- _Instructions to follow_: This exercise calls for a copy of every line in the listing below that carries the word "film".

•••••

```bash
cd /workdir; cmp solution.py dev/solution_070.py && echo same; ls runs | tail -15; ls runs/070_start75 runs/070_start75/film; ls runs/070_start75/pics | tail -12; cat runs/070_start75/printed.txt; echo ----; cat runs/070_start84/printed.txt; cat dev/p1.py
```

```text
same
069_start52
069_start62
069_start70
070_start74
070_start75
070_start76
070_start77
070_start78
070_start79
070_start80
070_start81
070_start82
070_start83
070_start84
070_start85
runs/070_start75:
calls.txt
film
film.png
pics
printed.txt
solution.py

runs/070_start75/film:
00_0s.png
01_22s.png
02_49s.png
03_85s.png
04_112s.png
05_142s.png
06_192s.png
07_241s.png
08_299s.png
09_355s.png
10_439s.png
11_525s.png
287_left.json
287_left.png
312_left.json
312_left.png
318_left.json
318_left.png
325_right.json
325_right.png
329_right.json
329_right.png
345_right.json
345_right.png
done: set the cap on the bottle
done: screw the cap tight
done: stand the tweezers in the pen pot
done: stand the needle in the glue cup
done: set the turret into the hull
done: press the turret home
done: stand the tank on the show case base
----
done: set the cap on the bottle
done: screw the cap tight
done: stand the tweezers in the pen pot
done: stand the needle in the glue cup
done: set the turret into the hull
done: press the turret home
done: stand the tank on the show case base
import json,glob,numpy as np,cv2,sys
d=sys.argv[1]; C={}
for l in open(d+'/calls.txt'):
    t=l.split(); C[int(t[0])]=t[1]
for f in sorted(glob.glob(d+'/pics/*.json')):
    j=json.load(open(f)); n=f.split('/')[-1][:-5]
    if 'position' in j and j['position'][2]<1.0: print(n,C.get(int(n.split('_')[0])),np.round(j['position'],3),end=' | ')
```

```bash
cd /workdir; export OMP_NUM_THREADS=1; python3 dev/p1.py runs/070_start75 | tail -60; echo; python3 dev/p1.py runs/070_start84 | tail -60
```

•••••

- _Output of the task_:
cd /workdir; cmp solution.py dev/solution_070.py && echo same; ls runs | tail -15; ls runs/070_start75 runs/070_start75/film; ls runs/070_start75/pics | tail -12; cat runs/070_start75/printed.txt; echo ----; cat runs/070_start84/printed.txt; cat dev/p1.py
film
film.png
runs/070_start75/film:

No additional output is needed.